When I studied for my oral exams back in 1970-1971, I did not read a single work relating in any sustained way to the history of Native Americans. There were not that many then worth reading, and even in my special field of early American history, where the hottest and most innovative historical writing was taking place, the subject commanded little apparent interest.

That has all changed since, of course. One cannot imagine preparing the early American field without reading the works of James Merrell, Dan Richter, Richard White, and others. Equally noteworthy is the way in which the very conceptualization of the field, the perspective from which it is viewed and reconstructed, has changed.

It therefore seems appropriate that the New York Times has just marked the 229th anniversary of American independence by allowing Charles Mann, author of the soon-to-be-published Before 1491: New Revelations of the Americas before Columbus to preview his book on its op-ed page. (By the way, am I wrong to think that the NYT has been doing more of this recently? Call your publicist!) Mann is a journalist, so we can expect the work to be something of a synthesis that won't tell historians much that they do not already know. But what disappointed me about this piece is that it recapitulates the tired and dubious argument about the purported Iroquois influence on the Constitution, and the more general proposition that important elements of Euro-American democratic culture have origins in "the democratic, informal brashness of American Indian culture."

What's wrong with the Iroquois influence hypothesis? There are two principal and, I think, fatal objections to the idea that anything in the Constitution can be explained with reference to the precedents of the Haudenosaunee confederation.

The first is a simple evidentiary matter. The voluminous records we have for the constitutional debates of the late 1780s contain no significant references to the Iroquois. It is of course possible that the framers and ratifiers went out of their way to suppress the evidence, out of embarrassment that they were so intellectually dependent on the indigenous sources of their political ideas. But these kinds of arguments from silence or conspiratorial suppression are difficult for historians to credit.

But, it is objected, there were no real European antecedents and sources for the institutions that Americans created, or for the democratic mores by which they came to live. Again, this is a claim that cannot escape serious scrutiny. All the key political concepts that were the stuff of American political discourse before the Revolution and after, had obvious European antecedents and referents: bicameralism, separation of powers, confederations, and the like. Even on the egalitarian side of the political ledger, 17th-century English society did give rise, after all, to the radical sentiments and practices we associate particularly with the period of the Civil War and Commonwealth, the Levellers and the Putney debates, and the abolition of the House of Lords and the monatchy. And on this side of the water, New England colonists managed to set up town meetings before they had made much progress creating vocabularies of Indian words. The same can of course be said for the famous meeting of the Virginia assembly in 1619.

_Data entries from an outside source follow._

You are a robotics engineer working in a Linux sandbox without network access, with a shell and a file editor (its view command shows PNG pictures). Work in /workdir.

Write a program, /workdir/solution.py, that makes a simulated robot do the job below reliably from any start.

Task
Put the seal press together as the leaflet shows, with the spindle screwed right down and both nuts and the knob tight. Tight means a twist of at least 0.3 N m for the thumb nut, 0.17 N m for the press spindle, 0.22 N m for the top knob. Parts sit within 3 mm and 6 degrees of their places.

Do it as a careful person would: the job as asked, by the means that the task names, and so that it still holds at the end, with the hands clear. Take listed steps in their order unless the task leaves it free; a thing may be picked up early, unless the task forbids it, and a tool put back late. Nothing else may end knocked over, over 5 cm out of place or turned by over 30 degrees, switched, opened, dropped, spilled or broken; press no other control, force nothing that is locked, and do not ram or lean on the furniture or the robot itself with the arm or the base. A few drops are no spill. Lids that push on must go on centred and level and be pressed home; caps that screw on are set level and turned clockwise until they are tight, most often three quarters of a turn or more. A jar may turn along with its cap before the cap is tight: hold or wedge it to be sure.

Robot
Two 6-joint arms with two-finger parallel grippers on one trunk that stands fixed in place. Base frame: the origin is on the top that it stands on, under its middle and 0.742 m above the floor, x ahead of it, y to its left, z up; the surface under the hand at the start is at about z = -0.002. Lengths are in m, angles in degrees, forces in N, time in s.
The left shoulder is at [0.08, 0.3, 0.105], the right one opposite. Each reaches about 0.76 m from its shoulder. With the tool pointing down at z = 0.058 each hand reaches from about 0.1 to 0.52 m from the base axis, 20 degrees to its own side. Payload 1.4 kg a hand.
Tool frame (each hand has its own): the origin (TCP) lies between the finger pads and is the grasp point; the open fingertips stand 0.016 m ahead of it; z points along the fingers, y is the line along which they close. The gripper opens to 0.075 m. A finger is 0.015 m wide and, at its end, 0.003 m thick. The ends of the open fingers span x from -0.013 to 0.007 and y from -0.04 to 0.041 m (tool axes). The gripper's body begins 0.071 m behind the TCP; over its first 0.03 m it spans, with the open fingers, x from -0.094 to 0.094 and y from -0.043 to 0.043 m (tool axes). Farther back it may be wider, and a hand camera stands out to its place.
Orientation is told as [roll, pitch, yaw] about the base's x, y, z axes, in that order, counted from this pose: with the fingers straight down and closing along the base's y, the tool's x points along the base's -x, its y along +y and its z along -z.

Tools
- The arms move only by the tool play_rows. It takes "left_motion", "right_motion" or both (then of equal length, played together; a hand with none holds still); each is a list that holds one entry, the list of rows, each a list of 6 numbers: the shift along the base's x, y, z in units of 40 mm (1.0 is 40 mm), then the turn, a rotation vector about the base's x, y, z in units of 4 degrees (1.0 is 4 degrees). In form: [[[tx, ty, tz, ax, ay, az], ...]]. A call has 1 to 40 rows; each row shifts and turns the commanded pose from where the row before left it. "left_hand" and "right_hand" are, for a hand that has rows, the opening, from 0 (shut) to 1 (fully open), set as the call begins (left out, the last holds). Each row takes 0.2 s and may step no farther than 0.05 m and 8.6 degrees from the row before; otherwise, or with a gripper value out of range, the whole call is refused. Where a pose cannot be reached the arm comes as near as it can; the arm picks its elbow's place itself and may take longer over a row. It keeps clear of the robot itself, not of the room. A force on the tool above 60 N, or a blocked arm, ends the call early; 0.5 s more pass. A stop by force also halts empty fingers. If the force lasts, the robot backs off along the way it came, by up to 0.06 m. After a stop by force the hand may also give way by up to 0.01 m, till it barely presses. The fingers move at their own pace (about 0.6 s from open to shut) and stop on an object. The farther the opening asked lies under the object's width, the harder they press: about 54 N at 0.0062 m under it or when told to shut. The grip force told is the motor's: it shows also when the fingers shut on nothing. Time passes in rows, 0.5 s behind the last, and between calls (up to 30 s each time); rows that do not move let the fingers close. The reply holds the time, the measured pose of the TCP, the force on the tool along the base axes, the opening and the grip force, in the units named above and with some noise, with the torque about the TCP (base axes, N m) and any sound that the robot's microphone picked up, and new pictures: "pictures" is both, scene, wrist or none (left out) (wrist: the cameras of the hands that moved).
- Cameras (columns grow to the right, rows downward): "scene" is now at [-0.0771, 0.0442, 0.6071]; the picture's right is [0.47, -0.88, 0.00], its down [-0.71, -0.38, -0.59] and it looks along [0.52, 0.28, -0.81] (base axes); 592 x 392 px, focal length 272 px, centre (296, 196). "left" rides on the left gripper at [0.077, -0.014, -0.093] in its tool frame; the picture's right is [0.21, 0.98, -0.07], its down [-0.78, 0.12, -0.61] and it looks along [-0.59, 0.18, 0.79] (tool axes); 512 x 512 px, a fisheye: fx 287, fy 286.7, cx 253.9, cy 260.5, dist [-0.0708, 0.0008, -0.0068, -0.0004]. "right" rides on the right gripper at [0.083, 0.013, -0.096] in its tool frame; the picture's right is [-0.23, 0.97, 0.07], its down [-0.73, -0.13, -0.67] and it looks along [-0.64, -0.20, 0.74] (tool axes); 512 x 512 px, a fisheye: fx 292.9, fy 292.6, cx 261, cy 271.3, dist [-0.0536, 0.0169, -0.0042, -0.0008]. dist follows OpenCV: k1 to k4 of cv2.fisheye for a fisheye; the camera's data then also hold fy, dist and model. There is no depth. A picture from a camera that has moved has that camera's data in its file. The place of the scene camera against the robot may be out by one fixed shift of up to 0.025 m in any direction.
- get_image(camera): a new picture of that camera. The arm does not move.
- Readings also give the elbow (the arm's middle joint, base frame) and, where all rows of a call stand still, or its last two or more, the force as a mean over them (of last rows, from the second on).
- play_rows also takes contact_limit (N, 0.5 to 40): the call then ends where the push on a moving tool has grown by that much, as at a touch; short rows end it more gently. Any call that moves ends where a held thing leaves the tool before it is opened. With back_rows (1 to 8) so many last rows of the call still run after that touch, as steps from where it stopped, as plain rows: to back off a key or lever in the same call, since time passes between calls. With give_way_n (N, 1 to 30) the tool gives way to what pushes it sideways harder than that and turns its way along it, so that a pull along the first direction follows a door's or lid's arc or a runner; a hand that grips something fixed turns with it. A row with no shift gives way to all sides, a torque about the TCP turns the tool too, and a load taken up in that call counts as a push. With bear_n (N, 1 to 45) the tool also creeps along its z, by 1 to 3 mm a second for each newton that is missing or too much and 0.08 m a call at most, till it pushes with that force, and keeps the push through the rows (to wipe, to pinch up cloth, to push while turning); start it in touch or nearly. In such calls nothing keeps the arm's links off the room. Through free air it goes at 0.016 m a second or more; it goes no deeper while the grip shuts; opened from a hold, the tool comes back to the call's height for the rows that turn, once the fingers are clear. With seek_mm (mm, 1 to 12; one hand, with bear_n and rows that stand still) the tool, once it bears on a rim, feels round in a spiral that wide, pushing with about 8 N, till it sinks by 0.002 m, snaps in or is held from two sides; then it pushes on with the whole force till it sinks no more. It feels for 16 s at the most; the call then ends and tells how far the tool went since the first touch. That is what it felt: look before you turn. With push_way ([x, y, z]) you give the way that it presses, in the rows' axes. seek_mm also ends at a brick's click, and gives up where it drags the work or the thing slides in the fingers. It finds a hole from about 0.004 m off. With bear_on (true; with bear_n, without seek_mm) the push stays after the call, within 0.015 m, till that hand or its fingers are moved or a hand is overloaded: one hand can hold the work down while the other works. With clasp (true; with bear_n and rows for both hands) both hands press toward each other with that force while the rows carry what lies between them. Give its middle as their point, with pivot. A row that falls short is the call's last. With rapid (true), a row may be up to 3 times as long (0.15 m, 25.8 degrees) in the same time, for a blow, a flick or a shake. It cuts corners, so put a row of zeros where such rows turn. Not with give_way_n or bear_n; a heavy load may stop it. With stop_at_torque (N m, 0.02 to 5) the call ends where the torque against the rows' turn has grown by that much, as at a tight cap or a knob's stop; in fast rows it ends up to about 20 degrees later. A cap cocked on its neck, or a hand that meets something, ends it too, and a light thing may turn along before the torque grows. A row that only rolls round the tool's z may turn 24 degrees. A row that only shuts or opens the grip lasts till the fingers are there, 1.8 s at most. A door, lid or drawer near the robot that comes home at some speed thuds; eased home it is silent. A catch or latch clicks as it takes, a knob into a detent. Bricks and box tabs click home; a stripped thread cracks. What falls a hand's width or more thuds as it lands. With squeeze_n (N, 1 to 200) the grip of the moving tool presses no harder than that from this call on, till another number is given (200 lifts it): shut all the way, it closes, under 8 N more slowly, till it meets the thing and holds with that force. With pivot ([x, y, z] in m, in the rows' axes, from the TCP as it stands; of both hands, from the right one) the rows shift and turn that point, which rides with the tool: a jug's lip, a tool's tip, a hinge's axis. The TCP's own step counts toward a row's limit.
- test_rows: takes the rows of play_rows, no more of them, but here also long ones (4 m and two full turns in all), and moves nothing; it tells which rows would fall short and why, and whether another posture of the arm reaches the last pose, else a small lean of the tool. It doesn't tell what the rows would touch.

None of this is to deny that prolonged contact between the aboriginal and colonizing populations were important elements in the shaping of colonial society and culture. Whether those contacts left a significant political legacy, however, is a very different question.

Response by Charles C. Mann 7-21-05

Prof Rakove says that what "disappointed" him about my article "is that it recapitulates the tired and dubious argument about the purported Iroquois influence on the Constitution." Had he actually read the piece, he would not have been so disappointed. My article specifically criticized that argument as follows:

"...some historians and activists have argued that the Great Law of Peace directly inspired the American Constitution. Taken literally, this assertion seems implausible. With its grant of authority to the federal government to supersede state law, its dependence on rule by the majority rather than consensus and its denial of suffrage to women, the Constitution as originally enacted was not at all like the Great Law." **Not at all like** -- I don't know how to be clearer than that.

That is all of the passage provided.